音楽療法士って…?
「音楽療法」とは、音楽が持っている生理的・心理的・社会的働きを用いる事で、心身の障害の回復や機能の維持改善、その他生活の質の向上、行動の変容などに向け、音楽を意図的、計画的に使用する事を意味し、ただ単にBGMとして音楽を流すのではなく、認知症(痴呆症)や高齢者、精神障害者、交通事故などによる脳障害後遺症を持つ患者、脳性まひや小児まひ、自閉症児・者に対して、音楽を介してコミュニケーションを図り、リハビリテーションなどセラピーを行うことをいい、それを職業としている人を音楽療法士といいます。

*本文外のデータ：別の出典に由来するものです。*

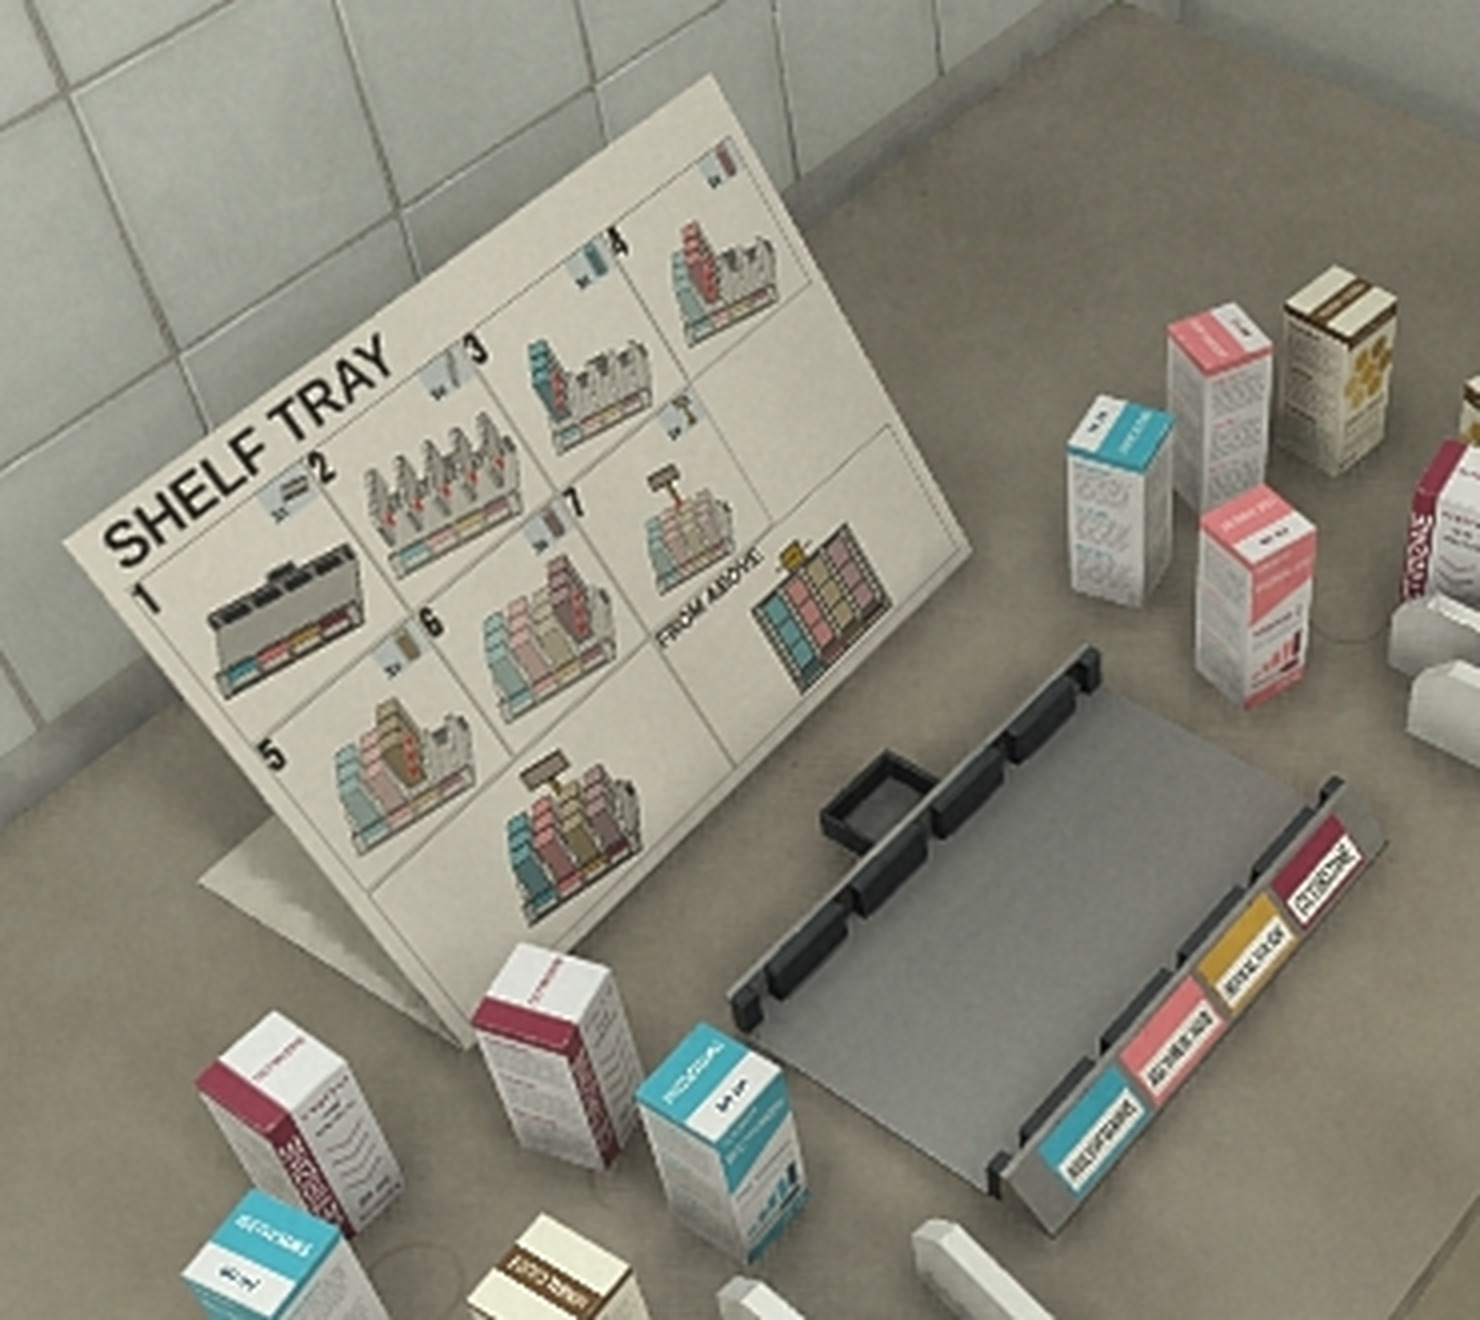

たとえば交通事故などによる脳障害で、脳が機能しているかどうか不明で、コミュニケーションもまったくできない状態の患者に対して、演奏を聴かせる、歌を歌って聞かせるといった療法をとるなど、患者それぞれの状態に合わせた療法を行います。
音楽療法士の資格は、日本音楽療法学会が独自の認定規則により、書類審査と面接試験の二つの試験を行い、審査し認定している民間の資格になります。
他に、音楽療法士養成コースを持つ認定校を卒業すれば、認定音楽療法士補になり、認定試験合格後から3年間、音楽療法活動の臨床経験を積み、その後学会の審査を経て、正式に音楽療法士と認定される方法もあります。
今後、平成22年度(2010年)から、新しい審査体制に変わる予定だそうです。
現在は、「音楽療法士補」を取得しなくても受験出来ますが、平成23年度(2011年)以降からは、必ず音楽療法士補の資格を取得していないと審査申請ができなくなるそうです。
資格は5年に一度、更新する必要があります。
しかし音楽療法士の資格は、日本音楽療法学会だけでなく、大学や専門学校を卒業すると、音楽療法士を認定しているところや、岐阜県、兵庫県などのように地域限定で認定しているところもいくつかあります。
職場は主に、精神科病院や一般病院のリハビリテーションセンター、養護学校、小学校・中学校の養護学級や、老人保健施設などの高齢者施設などになります。
しかし、音楽療法士の認定が出来てから年月があまり経っておらず、資格の認知度や音楽療法自体の成果についての認知度もまだまだ低いため、国家資格ではありません。
その為、現在、資格認定を得てもボランティアが主な活動となり、就職をするというのはたいへん難しいと言われています。
とはいえ、音楽という私たちにとって身近でなじみやすいものを用いたセラピーやリハビリを行う音楽療法は、多くの人にその成果が正当に評価されるようになれば、急速に普及するのではないでしょうか。